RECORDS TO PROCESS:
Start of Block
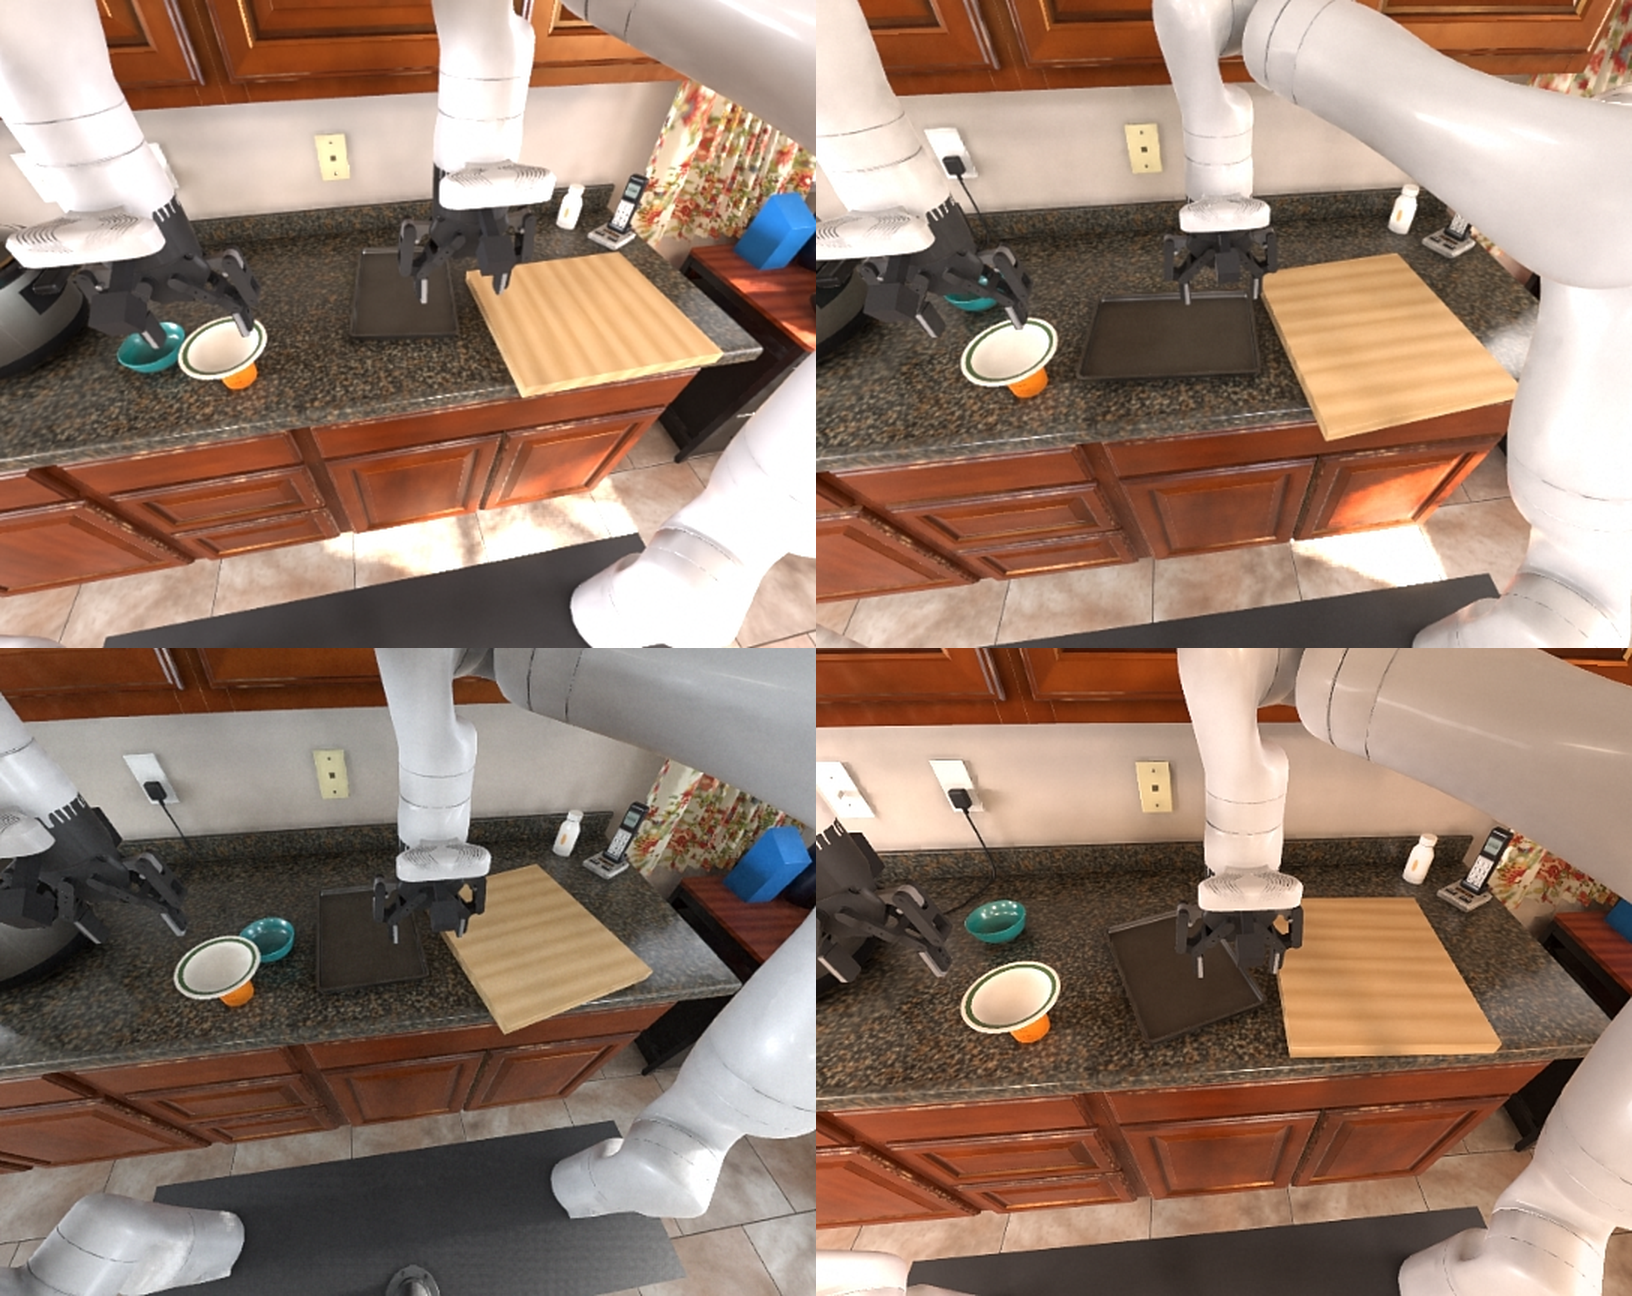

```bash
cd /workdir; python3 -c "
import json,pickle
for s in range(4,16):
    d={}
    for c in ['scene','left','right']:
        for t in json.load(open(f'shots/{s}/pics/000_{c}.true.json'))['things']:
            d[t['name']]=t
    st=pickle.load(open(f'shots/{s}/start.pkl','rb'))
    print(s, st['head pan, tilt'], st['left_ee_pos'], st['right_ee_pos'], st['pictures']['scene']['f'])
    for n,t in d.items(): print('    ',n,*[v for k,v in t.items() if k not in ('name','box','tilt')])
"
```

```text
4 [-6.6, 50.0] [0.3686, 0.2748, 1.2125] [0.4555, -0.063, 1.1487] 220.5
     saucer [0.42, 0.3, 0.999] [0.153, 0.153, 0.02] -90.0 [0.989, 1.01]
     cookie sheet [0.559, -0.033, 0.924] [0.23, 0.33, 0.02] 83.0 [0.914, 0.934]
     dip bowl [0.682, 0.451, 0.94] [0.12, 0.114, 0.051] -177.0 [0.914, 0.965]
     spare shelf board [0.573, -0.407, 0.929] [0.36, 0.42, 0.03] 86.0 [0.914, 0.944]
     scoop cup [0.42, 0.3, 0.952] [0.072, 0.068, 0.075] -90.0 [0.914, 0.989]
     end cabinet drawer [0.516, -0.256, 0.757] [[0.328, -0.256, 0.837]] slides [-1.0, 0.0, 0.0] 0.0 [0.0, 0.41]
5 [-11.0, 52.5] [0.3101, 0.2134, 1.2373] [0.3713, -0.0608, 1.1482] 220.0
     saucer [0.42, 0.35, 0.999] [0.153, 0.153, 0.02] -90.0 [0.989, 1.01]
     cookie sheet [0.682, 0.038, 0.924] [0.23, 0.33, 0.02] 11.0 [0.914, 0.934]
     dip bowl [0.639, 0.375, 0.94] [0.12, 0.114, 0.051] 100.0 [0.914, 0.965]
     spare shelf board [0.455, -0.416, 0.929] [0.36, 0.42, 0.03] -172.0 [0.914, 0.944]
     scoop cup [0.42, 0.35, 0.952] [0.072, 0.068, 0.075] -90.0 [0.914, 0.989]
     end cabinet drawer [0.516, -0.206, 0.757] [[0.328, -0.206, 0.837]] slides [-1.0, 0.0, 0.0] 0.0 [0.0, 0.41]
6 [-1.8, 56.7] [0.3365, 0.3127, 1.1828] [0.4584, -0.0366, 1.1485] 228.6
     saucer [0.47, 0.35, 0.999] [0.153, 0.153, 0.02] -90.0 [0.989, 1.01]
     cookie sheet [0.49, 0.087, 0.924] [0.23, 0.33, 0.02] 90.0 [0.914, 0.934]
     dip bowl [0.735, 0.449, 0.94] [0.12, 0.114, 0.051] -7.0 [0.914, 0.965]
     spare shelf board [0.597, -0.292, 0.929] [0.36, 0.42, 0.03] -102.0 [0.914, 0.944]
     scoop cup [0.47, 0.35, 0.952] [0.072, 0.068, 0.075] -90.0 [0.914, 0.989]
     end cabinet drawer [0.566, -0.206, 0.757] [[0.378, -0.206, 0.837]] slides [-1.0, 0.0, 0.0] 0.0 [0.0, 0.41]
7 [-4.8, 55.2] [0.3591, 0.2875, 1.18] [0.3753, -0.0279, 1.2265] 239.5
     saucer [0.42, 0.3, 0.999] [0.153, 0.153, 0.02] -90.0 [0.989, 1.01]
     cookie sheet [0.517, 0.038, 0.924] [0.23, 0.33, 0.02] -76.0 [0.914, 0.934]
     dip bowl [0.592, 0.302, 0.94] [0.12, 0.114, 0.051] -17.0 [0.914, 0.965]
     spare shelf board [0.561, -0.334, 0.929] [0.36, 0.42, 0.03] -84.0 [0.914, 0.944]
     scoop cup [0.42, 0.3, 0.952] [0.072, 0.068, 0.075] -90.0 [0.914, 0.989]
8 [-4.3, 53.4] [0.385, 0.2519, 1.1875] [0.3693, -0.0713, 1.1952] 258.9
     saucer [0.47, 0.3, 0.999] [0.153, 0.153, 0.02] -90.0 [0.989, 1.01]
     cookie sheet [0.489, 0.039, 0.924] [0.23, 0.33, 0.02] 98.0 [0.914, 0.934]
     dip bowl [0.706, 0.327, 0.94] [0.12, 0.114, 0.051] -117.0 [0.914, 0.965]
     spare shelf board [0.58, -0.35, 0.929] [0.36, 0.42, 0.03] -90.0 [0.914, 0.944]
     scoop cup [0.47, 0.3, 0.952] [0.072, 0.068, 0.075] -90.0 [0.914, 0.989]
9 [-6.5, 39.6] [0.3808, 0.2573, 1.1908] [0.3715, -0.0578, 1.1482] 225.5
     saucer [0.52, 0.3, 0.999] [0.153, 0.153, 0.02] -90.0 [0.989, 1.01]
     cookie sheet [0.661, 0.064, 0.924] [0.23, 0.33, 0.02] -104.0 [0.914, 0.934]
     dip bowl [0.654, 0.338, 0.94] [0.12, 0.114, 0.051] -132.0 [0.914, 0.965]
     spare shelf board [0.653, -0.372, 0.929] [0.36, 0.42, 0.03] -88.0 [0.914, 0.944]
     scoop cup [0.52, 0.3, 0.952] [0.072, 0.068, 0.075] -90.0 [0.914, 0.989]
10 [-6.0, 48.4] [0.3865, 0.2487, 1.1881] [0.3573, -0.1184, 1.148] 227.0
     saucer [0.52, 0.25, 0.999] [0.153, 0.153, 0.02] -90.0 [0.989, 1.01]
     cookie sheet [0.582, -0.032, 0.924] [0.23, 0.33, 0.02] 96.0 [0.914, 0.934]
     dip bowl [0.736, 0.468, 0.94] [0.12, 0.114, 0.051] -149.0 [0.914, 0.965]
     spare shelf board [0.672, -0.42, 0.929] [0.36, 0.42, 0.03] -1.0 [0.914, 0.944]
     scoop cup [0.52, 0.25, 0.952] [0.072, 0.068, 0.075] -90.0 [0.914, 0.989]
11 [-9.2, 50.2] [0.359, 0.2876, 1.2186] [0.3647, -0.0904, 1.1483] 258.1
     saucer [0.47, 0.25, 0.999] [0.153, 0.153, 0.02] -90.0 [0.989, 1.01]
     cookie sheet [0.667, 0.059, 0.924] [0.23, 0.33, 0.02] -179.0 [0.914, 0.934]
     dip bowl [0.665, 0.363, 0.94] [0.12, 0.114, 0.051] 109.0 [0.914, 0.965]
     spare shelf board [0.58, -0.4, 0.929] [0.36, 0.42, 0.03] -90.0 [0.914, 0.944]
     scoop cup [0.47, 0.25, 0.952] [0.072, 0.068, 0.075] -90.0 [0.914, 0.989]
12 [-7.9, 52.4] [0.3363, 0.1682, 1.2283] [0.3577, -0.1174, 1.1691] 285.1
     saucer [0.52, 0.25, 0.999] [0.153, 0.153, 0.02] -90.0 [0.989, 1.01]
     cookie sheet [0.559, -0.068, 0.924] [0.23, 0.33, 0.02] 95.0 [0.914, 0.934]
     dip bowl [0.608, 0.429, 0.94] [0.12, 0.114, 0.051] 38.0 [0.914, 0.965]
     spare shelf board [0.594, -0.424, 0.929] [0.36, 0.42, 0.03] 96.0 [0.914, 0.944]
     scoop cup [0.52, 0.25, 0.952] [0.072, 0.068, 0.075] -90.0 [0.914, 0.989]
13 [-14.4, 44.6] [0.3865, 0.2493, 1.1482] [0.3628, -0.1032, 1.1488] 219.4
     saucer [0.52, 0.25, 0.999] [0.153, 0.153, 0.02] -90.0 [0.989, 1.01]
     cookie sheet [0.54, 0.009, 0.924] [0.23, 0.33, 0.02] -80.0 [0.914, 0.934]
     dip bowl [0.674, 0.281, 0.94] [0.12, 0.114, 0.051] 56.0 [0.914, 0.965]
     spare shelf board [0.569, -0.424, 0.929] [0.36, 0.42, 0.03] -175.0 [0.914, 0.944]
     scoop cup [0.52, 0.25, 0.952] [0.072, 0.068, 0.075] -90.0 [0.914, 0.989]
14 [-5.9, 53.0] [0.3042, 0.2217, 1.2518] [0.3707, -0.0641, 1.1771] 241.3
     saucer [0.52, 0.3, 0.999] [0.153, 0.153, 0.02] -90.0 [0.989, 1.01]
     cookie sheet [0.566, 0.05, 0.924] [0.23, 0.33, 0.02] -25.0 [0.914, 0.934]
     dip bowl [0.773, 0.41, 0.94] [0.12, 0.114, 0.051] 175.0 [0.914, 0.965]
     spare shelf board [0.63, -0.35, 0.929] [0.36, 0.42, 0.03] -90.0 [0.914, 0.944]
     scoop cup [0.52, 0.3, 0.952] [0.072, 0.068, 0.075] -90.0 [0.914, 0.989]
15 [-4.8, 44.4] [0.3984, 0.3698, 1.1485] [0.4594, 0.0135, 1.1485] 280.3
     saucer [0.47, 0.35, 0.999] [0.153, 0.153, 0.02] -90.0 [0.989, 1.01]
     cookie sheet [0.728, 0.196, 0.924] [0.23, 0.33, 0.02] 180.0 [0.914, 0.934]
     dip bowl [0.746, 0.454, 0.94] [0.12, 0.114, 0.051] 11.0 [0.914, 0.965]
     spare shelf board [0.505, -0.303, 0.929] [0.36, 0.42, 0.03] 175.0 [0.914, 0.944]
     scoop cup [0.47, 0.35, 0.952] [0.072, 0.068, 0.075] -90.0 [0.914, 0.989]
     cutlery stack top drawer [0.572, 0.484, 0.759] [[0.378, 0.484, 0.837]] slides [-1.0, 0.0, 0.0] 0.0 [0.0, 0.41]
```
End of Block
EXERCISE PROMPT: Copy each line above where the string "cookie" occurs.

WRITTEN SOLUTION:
     cookie sheet [0.559, -0.033, 0.924] [0.23, 0.33, 0.02] 83.0 [0.914, 0.934]
     cookie sheet [0.682, 0.038, 0.924] [0.23, 0.33, 0.02] 11.0 [0.914, 0.934]
     cookie sheet [0.49, 0.087, 0.924] [0.23, 0.33, 0.02] 90.0 [0.914, 0.934]
     cookie sheet [0.517, 0.038, 0.924] [0.23, 0.33, 0.02] -76.0 [0.914, 0.934]
     cookie sheet [0.489, 0.039, 0.924] [0.23, 0.33, 0.02] 98.0 [0.914, 0.934]
     cookie sheet [0.661, 0.064, 0.924] [0.23, 0.33, 0.02] -104.0 [0.914, 0.934]
     cookie sheet [0.582, -0.032, 0.924] [0.23, 0.33, 0.02] 96.0 [0.914, 0.934]
     cookie sheet [0.667, 0.059, 0.924] [0.23, 0.33, 0.02] -179.0 [0.914, 0.934]
     cookie sheet [0.559, -0.068, 0.924] [0.23, 0.33, 0.02] 95.0 [0.914, 0.934]
     cookie sheet [0.54, 0.009, 0.924] [0.23, 0.33, 0.02] -80.0 [0.914, 0.934]
     cookie sheet [0.566, 0.05, 0.924] [0.23, 0.33, 0.02] -25.0 [0.914, 0.934]
     cookie sheet [0.728, 0.196, 0.924] [0.23, 0.33, 0.02] 180.0 [0.914, 0.934]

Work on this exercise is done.